Is there any combination of sed/grep/awk which can help me do it in shell? I hope the question is clear.


Bill Murray <- Groundhog Day <- grep with Perl mode Magic

It's a bit tricky, but you can use this:

grep -P "(?sm)^\S+[^:\r\n]*?(?=\s*:(?:(?!^\S).)*?Groundhog Day)" mymoviefile

See demo.

  • -P activates Perl mode
  • (?sm) turns on two mode modifiers:
  • s activates DOTALL mode, allowing the dot to match across lines
  • m turns on multi-line mode, allowing ^ and $ to match on each line
  • The ^ anchor asserts that we are at the beginning of the line
  • \S+ matches one or more non-space chars
  • [^:\r\n]*? lazily matches any non-colon, non-newline chars, up to ...
  • the point where the lookahead (?=\s*:(?:(?!^\S).)*?Groundhog Day) can assert, without consuming chars, that what follows is...
  • \s*: optional spaces and a colon
  • then (?:(?!^\S).)* zero or more chars that are not a non-space char at the beginning of a line, lazily matching up to...
  • Groundhog Day the movie title!


I would do it with awk if I unserstood the problem right:

 awk -F: -v s="$search" '$1~/\S/{p=$1}$2~s{print $1 FS $2}' file

test with movie 3:

kent$ cat f
Person1 : movie1
          : movie 2
          : movie 3
          : movie 4

in above file, there are leading spaces/tabs

kent$  awk -F: -v s="movie 3" '$1~/\S/{p=$1}$2~s{print p FS $2}' f
Person1 : movie 3

This might work for you (GNU sed):

sed -n '/^\S/h;/movie 3/{H;x;s/:.*:/:/p}' file

Use the -n switch to provide grep like nature. Save the person in the hold space and append the movie to it. Then remove unwanted text and print out.

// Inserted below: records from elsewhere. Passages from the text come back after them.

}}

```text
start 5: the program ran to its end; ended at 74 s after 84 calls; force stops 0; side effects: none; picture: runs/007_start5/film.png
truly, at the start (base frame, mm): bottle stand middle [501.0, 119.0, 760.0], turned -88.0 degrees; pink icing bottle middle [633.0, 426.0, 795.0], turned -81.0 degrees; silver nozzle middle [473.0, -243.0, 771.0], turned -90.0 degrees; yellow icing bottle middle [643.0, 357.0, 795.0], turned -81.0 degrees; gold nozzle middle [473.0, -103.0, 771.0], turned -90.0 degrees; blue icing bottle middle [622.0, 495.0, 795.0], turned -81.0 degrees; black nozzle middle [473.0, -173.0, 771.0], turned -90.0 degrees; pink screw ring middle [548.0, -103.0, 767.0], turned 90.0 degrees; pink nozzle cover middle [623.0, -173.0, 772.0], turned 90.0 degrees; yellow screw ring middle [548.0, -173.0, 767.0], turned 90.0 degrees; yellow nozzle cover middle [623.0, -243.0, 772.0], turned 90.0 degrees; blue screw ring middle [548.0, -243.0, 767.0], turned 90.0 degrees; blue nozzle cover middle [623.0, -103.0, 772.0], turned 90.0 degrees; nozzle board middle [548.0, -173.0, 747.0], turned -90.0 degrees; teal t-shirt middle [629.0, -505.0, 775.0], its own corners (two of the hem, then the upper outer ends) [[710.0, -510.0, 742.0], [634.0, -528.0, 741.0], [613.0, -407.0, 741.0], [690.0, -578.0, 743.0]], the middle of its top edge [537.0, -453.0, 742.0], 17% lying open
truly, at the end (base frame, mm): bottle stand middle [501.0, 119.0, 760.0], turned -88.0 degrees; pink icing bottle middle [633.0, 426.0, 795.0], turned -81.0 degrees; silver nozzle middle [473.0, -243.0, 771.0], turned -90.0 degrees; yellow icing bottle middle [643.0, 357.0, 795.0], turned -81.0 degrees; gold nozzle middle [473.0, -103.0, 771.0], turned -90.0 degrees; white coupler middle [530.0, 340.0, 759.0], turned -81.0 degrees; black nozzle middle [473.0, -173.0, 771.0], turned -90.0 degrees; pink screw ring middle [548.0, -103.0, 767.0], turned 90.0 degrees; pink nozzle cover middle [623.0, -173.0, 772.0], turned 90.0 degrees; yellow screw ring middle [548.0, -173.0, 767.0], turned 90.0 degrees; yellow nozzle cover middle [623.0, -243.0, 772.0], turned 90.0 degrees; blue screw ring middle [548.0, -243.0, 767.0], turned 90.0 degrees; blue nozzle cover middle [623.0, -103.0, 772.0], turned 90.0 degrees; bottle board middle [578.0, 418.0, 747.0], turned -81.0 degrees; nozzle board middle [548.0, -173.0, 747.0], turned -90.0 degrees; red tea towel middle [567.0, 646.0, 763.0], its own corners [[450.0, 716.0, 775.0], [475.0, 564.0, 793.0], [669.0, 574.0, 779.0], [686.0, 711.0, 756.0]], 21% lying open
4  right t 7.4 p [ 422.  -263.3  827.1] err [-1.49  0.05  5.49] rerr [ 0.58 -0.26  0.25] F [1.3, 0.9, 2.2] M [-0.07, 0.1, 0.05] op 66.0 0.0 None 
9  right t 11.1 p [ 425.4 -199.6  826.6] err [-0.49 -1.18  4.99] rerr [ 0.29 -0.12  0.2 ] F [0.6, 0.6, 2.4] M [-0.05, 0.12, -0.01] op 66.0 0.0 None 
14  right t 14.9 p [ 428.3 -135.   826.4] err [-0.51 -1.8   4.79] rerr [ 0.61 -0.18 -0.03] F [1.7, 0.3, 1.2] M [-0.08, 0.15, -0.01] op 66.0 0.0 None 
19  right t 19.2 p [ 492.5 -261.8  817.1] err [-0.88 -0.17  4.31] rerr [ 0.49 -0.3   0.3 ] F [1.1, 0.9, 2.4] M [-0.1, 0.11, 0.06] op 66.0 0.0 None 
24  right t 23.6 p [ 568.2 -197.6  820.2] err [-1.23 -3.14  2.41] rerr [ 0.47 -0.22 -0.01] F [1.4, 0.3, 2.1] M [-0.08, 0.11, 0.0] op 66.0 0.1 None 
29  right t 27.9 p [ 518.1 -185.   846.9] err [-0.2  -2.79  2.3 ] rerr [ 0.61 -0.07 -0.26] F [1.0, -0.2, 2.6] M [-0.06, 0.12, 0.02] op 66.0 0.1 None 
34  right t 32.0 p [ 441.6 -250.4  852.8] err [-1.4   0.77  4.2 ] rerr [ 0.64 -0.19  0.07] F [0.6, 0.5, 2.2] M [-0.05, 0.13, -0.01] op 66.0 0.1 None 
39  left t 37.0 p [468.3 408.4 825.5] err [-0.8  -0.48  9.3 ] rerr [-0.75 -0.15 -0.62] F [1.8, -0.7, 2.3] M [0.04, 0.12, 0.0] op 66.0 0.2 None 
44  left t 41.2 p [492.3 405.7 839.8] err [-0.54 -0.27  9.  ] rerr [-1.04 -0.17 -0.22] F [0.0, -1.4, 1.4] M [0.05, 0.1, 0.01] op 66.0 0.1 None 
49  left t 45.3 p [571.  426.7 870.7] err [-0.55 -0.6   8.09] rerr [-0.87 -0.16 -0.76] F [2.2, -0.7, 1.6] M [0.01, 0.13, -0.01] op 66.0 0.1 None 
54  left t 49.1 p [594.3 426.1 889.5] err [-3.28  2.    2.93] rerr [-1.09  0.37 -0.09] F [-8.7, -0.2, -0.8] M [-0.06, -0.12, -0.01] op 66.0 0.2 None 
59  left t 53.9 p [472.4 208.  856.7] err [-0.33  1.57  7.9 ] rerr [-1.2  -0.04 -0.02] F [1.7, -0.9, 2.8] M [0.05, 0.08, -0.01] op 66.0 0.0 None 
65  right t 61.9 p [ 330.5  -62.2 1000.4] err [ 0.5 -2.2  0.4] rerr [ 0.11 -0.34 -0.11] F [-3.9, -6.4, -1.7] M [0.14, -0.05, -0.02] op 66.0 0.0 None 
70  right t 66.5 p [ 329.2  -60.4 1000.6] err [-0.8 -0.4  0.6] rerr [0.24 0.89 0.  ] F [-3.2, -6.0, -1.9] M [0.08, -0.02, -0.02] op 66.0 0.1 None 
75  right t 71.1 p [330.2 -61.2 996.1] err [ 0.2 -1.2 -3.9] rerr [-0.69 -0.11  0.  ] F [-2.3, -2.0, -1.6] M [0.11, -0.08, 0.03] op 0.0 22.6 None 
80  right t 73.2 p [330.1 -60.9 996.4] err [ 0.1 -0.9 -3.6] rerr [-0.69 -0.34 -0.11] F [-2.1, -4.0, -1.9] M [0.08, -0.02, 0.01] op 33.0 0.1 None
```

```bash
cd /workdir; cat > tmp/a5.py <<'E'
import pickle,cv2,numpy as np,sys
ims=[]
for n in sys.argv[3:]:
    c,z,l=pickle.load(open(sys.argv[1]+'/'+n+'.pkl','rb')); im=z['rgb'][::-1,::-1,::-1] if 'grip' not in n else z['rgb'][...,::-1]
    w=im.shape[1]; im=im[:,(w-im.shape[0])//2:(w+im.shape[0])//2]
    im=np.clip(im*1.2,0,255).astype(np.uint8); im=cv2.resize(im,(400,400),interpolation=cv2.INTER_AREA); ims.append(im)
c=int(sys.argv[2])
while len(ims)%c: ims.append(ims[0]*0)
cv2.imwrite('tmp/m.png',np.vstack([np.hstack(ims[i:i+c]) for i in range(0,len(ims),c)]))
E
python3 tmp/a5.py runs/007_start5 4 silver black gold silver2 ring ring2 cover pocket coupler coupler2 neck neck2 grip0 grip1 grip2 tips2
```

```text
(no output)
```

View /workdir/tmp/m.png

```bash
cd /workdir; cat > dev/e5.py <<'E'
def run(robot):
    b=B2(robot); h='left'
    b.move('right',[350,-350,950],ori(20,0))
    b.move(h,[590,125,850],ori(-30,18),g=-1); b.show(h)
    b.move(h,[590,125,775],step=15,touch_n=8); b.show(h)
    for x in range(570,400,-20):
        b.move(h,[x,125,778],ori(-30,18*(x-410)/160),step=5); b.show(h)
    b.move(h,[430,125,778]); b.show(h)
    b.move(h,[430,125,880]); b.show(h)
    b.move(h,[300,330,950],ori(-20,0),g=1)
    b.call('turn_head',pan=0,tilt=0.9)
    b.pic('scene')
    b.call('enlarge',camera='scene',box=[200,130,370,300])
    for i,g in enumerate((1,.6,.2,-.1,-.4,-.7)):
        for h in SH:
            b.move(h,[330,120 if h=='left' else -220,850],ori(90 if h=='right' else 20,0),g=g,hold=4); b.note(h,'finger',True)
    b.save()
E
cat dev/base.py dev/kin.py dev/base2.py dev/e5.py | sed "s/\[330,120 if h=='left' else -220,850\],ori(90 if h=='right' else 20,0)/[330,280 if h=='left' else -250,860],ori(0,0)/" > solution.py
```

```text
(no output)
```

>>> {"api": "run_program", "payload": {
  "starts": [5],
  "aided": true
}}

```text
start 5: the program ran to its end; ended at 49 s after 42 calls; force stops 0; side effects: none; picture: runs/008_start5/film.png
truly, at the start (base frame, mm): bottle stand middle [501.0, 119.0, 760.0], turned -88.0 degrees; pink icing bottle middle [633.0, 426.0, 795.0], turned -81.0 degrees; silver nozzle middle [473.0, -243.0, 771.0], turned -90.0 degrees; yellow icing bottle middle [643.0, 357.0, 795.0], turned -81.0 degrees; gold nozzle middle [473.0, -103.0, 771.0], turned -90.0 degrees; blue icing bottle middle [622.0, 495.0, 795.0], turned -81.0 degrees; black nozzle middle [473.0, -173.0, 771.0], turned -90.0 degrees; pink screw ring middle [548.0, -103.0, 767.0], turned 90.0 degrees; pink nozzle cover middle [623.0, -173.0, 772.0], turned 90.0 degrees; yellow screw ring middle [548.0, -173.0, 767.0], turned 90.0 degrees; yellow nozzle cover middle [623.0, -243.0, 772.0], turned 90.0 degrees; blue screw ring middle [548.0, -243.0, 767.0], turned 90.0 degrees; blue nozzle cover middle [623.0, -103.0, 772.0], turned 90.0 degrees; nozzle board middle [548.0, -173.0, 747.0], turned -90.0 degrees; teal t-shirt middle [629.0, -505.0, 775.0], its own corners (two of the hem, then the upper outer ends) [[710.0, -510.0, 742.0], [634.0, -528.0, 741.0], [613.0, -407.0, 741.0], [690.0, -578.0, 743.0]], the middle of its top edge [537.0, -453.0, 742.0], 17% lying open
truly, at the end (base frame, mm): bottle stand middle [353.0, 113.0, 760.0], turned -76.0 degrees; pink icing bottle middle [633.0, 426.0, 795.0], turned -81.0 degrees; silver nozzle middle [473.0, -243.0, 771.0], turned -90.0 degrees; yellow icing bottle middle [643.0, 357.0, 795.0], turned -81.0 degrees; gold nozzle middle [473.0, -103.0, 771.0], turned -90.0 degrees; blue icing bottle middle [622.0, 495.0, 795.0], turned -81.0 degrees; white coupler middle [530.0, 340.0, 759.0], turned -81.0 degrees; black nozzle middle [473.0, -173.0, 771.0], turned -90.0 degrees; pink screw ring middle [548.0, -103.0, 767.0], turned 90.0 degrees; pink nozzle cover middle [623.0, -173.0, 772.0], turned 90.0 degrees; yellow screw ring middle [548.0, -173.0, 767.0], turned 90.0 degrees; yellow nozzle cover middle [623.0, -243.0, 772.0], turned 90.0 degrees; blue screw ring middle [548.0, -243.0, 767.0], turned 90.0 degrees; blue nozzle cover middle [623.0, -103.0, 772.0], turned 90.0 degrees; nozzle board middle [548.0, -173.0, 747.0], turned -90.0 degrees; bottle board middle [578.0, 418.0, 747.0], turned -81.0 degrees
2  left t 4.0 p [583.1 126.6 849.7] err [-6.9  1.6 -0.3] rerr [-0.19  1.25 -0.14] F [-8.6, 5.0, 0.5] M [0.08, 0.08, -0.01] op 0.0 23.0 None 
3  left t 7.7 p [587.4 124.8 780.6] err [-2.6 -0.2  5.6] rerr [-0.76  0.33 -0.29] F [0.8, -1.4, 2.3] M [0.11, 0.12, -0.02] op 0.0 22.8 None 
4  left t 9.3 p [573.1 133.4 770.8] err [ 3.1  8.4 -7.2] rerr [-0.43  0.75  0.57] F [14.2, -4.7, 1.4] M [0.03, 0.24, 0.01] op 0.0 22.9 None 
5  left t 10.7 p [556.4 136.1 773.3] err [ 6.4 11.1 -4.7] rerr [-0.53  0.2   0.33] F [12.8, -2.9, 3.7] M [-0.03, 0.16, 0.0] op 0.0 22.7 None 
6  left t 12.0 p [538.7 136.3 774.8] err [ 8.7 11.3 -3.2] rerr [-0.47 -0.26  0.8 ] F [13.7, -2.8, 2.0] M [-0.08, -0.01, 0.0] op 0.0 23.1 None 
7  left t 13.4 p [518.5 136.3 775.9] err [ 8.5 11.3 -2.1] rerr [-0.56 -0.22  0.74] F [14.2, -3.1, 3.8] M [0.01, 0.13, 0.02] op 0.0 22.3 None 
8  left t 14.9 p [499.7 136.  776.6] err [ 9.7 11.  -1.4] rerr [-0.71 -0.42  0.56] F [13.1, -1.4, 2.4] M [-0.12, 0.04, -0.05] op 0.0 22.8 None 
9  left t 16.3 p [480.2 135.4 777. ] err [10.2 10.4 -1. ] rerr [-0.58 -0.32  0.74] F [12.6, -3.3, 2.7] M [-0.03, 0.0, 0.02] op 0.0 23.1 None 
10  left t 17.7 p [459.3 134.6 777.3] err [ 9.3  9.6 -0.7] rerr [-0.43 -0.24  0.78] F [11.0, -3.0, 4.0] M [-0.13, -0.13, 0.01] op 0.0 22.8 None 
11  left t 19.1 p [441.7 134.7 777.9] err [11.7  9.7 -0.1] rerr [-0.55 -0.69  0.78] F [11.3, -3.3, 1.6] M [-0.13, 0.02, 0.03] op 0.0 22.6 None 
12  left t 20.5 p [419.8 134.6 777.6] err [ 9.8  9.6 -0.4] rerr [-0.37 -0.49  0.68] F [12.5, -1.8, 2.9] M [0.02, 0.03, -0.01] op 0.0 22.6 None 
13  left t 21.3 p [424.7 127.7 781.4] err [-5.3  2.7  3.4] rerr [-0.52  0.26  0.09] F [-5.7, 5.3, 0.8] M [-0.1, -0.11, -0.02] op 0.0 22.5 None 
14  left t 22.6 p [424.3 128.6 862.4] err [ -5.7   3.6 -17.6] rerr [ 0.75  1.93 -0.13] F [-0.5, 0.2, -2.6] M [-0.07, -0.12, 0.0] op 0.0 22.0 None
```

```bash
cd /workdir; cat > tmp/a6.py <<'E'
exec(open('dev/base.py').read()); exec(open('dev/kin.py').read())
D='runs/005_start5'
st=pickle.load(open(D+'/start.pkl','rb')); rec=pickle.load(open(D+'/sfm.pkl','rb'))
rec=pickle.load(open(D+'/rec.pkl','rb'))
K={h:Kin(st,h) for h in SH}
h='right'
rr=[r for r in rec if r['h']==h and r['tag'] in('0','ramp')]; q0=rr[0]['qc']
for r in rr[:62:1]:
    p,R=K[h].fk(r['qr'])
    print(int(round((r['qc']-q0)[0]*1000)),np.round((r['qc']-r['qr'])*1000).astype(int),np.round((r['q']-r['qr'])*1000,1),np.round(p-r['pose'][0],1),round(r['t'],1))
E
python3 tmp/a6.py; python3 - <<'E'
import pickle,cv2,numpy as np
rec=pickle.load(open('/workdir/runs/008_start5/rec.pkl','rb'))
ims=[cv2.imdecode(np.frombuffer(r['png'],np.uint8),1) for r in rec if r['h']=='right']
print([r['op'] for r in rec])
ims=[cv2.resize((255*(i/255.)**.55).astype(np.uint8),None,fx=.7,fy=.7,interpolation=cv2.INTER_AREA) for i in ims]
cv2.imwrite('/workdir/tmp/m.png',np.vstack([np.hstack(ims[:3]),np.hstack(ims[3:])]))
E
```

This is a bit obscure but get the job done:

awk '/^[^ ]/{p=0} /Person1/{p=1} p'


Input file:

Person1 : movie1
    : movie 2
    : movie 3
    : movie 4
Person2 : movie 5
    : movie 6


awk '/^[^ ]/{p=0} /Person1/{p=1} p' file
Person1 : movie1
    : movie 2
    : movie 3
    : movie 4

awk '/^[^ ]/{p=0} /Person2/{p=1} p' file
Person2 : movie 5
    : movie 6

OBS: In the command line the output is indented.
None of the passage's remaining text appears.